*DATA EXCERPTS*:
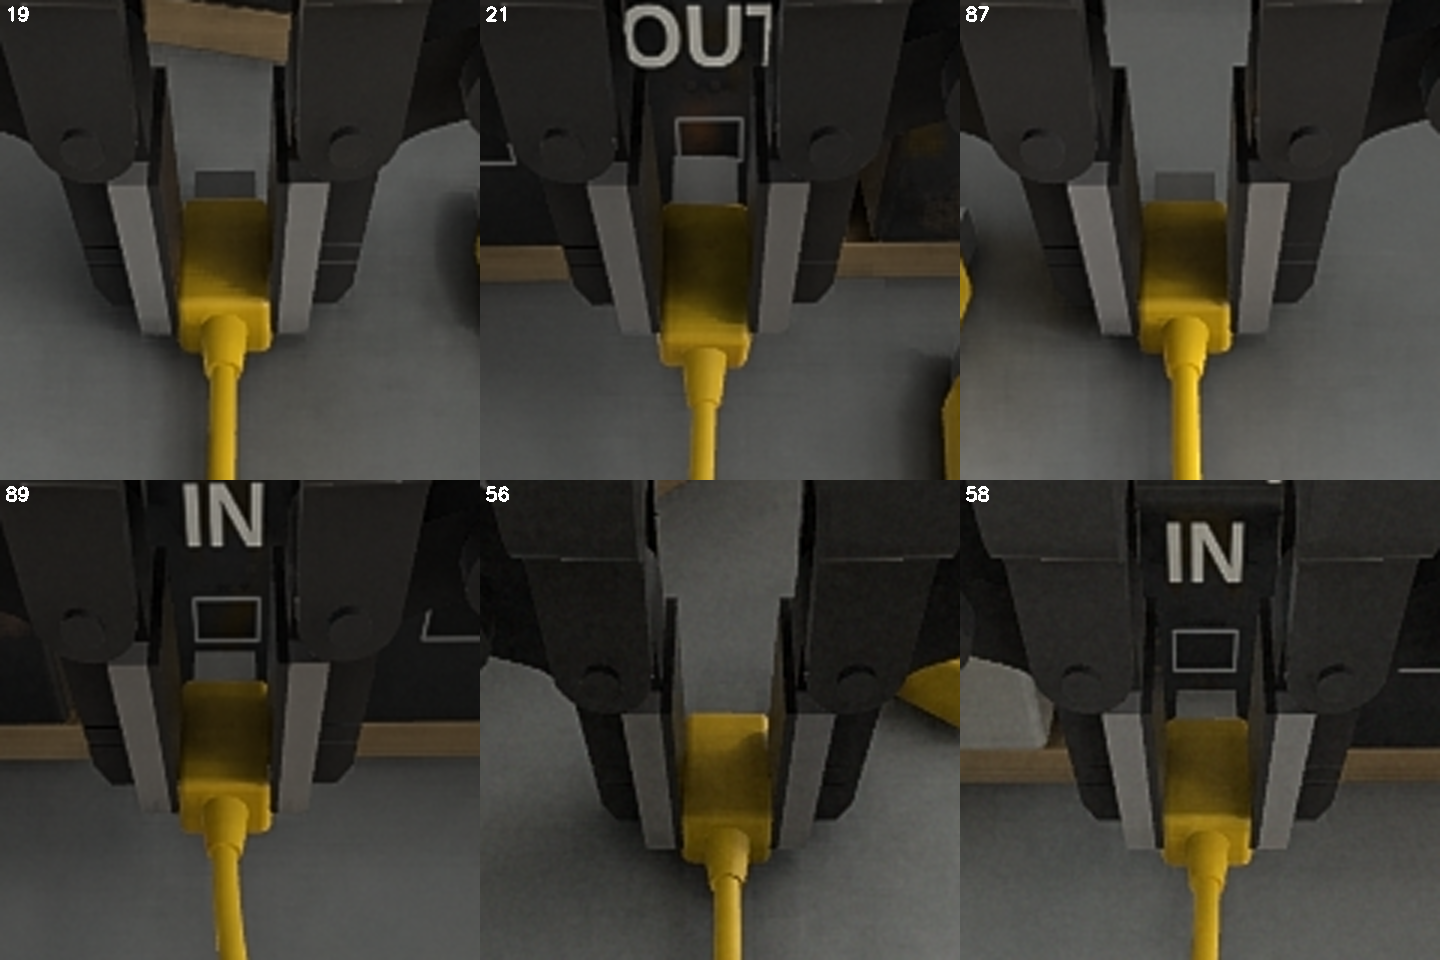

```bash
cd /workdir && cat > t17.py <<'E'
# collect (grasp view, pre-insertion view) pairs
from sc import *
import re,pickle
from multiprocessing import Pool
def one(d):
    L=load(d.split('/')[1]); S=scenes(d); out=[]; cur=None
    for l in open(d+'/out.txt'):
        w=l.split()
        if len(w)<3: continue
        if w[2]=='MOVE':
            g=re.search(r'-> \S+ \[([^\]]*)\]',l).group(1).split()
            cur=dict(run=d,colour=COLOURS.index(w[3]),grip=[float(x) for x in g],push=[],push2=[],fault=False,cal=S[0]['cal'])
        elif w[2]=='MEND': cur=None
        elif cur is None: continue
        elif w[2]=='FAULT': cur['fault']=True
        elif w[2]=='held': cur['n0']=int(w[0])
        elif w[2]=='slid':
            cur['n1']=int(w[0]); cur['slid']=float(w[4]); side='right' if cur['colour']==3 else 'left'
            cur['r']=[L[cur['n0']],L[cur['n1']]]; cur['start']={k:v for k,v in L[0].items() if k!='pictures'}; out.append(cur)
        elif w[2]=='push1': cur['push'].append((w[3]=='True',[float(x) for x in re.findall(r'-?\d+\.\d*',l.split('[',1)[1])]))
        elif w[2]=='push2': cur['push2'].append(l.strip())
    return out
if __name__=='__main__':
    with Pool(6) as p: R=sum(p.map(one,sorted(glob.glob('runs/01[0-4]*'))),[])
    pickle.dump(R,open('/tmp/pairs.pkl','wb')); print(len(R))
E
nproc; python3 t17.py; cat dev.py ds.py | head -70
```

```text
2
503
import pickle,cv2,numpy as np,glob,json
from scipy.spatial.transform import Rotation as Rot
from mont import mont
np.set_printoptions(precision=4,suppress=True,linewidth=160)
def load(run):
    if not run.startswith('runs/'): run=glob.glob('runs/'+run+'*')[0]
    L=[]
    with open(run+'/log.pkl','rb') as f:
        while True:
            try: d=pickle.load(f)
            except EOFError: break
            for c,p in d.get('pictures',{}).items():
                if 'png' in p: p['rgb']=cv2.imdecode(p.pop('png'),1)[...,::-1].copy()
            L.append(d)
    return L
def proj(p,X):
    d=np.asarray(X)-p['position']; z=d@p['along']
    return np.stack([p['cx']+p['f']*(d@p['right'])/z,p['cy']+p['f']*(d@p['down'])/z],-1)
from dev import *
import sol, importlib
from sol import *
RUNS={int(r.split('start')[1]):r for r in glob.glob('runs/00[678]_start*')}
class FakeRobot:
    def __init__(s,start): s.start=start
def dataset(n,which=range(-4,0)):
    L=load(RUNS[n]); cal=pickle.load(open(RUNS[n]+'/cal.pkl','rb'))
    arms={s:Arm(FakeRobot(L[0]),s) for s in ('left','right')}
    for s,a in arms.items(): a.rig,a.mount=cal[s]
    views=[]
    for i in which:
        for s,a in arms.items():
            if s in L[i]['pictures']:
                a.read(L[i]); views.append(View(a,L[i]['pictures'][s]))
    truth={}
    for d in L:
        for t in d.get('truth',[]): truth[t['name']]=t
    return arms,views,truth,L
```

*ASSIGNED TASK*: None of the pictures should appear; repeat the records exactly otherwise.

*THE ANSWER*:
```bash
cd /workdir && cat > t17.py <<'E'
# collect (grasp view, pre-insertion view) pairs
from sc import *
import re,pickle
from multiprocessing import Pool
def one(d):
    L=load(d.split('/')[1]); S=scenes(d); out=[]; cur=None
    for l in open(d+'/out.txt'):
        w=l.split()
        if len(w)<3: continue
        if w[2]=='MOVE':
            g=re.search(r'-> \S+ \[([^\]]*)\]',l).group(1).split()
            cur=dict(run=d,colour=COLOURS.index(w[3]),grip=[float(x) for x in g],push=[],push2=[],fault=False,cal=S[0]['cal'])
        elif w[2]=='MEND': cur=None
        elif cur is None: continue
        elif w[2]=='FAULT': cur['fault']=True
        elif w[2]=='held': cur['n0']=int(w[0])
        elif w[2]=='slid':
            cur['n1']=int(w[0]); cur['slid']=float(w[4]); side='right' if cur['colour']==3 else 'left'
            cur['r']=[L[cur['n0']],L[cur['n1']]]; cur['start']={k:v for k,v in L[0].items() if k!='pictures'}; out.append(cur)
        elif w[2]=='push1': cur['push'].append((w[3]=='True',[float(x) for x in re.findall(r'-?\d+\.\d*',l.split('[',1)[1])]))
        elif w[2]=='push2': cur['push2'].append(l.strip())
    return out
if __name__=='__main__':
    with Pool(6) as p: R=sum(p.map(one,sorted(glob.glob('runs/01[0-4]*'))),[])
    pickle.dump(R,open('/tmp/pairs.pkl','wb')); print(len(R))
E
nproc; python3 t17.py; cat dev.py ds.py | head -70
```

```text
2
503
import pickle,cv2,numpy as np,glob,json
from scipy.spatial.transform import Rotation as Rot
from mont import mont
np.set_printoptions(precision=4,suppress=True,linewidth=160)
def load(run):
    if not run.startswith('runs/'): run=glob.glob('runs/'+run+'*')[0]
    L=[]
    with open(run+'/log.pkl','rb') as f:
        while True:
            try: d=pickle.load(f)
            except EOFError: break
            for c,p in d.get('pictures',{}).items():
                if 'png' in p: p['rgb']=cv2.imdecode(p.pop('png'),1)[...,::-1].copy()
            L.append(d)
    return L
def proj(p,X):
    d=np.asarray(X)-p['position']; z=d@p['along']
    return np.stack([p['cx']+p['f']*(d@p['right'])/z,p['cy']+p['f']*(d@p['down'])/z],-1)
from dev import *
import sol, importlib
from sol import *
RUNS={int(r.split('start')[1]):r for r in glob.glob('runs/00[678]_start*')}
class FakeRobot:
    def __init__(s,start): s.start=start
def dataset(n,which=range(-4,0)):
    L=load(RUNS[n]); cal=pickle.load(open(RUNS[n]+'/cal.pkl','rb'))
    arms={s:Arm(FakeRobot(L[0]),s) for s in ('left','right')}
    for s,a in arms.items(): a.rig,a.mount=cal[s]
    views=[]
    for i in which:
        for s,a in arms.items():
            if s in L[i]['pictures']:
                a.read(L[i]); views.append(View(a,L[i]['pictures'][s]))
    truth={}
    for d in L:
        for t in d.get('truth',[]): truth[t['name']]=t
    return arms,views,truth,L
```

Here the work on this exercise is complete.